Deemed a degenerate by the Nazis, Kokoschka fled Austria in 1934 for Prague. There he founded the Oskar-Kokoschka-Bund with other expatriate artists. In 1938, when the Czechs began to mobilise for the expected invasion of the Wehrmacht, he fled to the United Kingdom and remained there during the war. With the help of the British Committee for Refugees from Czechoslovakia (later the Czech Refugee Trust Fund), all members of the OKB were able to escape through Poland and Sweden.

Kokoschka became a British citizen in 1946 and only in 1978 would regain Austrian citizenship. He travelled briefly to the United States in 1947 before settling in Switzerland, where he lived the rest of his life.

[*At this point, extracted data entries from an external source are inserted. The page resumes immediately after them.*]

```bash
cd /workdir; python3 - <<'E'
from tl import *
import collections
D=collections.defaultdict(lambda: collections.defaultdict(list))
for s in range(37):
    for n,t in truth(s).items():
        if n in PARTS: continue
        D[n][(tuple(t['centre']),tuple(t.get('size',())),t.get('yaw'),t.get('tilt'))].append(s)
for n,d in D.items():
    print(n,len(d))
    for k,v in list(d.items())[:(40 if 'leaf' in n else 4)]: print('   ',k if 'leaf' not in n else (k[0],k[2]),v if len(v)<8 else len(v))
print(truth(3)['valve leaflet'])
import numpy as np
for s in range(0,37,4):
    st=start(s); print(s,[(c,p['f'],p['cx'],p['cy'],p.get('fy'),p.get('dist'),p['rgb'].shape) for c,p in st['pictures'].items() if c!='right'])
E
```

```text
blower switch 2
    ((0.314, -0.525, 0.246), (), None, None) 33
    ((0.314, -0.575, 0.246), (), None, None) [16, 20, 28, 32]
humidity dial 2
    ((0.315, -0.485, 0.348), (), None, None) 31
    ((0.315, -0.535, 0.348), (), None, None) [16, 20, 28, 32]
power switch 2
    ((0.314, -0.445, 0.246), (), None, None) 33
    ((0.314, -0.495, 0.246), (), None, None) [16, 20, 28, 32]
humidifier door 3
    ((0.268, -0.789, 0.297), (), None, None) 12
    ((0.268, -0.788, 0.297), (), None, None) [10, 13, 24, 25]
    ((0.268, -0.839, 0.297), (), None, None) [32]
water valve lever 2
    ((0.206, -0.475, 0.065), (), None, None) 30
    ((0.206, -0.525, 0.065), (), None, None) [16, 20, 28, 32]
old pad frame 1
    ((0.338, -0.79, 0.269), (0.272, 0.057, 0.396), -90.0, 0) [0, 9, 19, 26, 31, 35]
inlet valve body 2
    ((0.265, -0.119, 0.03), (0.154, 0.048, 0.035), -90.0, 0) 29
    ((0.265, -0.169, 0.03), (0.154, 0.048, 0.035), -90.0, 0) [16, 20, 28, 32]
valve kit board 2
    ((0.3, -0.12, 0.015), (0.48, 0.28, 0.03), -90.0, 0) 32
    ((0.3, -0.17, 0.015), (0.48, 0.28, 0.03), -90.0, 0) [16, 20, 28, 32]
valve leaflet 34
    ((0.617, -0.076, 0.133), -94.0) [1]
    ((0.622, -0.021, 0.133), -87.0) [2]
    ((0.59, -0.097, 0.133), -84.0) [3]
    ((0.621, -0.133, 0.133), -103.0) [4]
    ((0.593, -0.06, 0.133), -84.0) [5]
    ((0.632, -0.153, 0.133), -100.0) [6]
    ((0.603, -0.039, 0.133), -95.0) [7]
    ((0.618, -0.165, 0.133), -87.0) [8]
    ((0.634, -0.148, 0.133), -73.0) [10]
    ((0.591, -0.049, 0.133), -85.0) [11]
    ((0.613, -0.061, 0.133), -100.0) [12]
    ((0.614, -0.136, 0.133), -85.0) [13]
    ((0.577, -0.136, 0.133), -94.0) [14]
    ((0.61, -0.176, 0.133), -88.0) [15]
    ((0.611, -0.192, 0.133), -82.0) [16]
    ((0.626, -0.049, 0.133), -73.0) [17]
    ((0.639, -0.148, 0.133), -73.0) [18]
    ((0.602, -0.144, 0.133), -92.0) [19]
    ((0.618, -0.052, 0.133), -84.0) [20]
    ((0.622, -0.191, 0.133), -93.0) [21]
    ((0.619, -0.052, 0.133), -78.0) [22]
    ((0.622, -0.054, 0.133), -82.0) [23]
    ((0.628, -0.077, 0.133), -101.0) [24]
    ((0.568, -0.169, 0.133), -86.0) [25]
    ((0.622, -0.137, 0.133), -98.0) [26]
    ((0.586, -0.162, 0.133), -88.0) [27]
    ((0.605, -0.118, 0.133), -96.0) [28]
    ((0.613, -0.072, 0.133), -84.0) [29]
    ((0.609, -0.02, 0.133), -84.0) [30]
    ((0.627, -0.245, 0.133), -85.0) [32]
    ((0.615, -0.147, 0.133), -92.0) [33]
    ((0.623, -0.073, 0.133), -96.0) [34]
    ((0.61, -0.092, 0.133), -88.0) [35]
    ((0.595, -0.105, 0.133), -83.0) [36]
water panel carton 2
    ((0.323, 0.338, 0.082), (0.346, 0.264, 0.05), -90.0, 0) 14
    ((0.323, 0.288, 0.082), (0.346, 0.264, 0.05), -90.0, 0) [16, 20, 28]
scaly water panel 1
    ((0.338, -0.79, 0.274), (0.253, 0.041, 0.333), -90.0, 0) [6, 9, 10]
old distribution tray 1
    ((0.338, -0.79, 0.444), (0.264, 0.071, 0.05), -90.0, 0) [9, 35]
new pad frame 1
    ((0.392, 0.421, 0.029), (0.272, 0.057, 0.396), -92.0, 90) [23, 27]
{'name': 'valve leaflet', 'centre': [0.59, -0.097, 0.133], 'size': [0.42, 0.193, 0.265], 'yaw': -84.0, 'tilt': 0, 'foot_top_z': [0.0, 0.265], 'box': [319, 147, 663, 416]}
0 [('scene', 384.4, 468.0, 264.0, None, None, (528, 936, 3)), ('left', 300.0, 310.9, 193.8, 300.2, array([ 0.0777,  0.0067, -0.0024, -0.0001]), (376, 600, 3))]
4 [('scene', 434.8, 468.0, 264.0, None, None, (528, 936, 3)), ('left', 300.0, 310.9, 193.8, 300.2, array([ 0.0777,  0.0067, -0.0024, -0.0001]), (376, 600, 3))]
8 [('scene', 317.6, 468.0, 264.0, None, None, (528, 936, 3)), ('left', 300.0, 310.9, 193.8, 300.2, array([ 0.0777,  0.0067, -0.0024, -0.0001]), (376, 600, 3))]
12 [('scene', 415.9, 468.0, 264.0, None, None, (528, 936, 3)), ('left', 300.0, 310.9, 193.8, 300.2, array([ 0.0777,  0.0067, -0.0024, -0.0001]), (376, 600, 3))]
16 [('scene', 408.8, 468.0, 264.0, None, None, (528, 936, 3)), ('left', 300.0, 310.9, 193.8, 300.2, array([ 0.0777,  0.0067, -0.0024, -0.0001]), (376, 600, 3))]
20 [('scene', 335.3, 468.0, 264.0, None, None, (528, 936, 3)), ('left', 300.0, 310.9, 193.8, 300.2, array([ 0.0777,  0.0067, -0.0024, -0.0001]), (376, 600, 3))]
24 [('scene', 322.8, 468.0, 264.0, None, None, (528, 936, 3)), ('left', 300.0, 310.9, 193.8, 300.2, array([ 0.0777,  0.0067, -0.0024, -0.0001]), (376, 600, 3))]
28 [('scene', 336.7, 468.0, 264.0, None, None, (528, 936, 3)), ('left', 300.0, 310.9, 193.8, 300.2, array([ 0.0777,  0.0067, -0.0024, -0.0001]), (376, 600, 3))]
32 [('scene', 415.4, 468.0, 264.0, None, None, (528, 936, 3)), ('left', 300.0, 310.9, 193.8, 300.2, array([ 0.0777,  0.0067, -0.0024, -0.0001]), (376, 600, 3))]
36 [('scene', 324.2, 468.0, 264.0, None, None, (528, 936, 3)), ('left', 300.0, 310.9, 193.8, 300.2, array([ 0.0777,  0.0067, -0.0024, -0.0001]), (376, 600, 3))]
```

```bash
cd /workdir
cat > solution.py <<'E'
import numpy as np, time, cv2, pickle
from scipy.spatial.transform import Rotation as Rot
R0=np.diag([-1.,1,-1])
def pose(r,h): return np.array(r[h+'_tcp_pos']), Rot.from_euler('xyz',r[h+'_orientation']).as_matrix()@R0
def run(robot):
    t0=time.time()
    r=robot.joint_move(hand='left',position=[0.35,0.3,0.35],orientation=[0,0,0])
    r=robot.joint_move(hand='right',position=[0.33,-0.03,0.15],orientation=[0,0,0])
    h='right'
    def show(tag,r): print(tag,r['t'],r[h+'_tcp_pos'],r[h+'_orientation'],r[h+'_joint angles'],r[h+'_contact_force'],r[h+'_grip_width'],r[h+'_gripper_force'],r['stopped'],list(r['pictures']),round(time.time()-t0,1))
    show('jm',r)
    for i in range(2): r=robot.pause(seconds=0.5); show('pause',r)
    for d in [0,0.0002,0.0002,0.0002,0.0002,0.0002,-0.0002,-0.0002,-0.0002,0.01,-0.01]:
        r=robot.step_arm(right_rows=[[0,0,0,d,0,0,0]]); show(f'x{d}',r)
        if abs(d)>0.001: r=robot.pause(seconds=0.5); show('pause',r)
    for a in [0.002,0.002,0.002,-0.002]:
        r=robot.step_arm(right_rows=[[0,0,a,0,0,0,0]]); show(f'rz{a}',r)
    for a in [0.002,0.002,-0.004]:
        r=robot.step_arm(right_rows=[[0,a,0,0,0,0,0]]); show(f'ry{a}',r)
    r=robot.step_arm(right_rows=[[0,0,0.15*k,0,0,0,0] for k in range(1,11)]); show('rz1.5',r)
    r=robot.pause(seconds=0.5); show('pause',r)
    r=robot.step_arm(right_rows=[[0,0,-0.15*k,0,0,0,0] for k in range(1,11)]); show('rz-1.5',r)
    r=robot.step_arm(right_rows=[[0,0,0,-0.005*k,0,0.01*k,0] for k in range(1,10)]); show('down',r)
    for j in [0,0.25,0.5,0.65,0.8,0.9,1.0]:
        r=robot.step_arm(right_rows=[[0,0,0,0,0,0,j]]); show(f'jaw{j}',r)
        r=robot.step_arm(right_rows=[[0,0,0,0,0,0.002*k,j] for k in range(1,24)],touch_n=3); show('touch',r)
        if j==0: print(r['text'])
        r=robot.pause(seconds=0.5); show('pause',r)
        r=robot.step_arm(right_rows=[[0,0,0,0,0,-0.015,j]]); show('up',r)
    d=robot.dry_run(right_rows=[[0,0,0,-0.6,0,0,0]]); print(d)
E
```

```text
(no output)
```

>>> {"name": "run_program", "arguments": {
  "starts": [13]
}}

Kokoschka had much in common with his contemporary Max Beckmann. Both maintained their independence from German Expressionism, yet they are now regarded as its supreme masters, who delved deeply into the art of past masters to develop unique individual styles. Their individualism left them both orphaned from the main movements of Twentieth Century modernism. Both wrote eloquently of the need to develop the art of "seeing" (Kokoschka emphasized depth perception while Beckmann was concerned with mystical insight into the invisible realm), and both were masters of innovative oil painting techniques anchored in earlier traditions.

Kokoschka's last years were somewhat embittered, as he found himself marginalized as a curious footnote to art history.[1] He was not alone in believing he deserved recognition as perhaps the greatest of all Twentieth Century painters.

Kokoschka's literary works are as peculiar and interesting as his art. His memoir, A Sea Ringed with Visions, is as wildly psychedelic as anything written by others under the influence of actual hallucinogens.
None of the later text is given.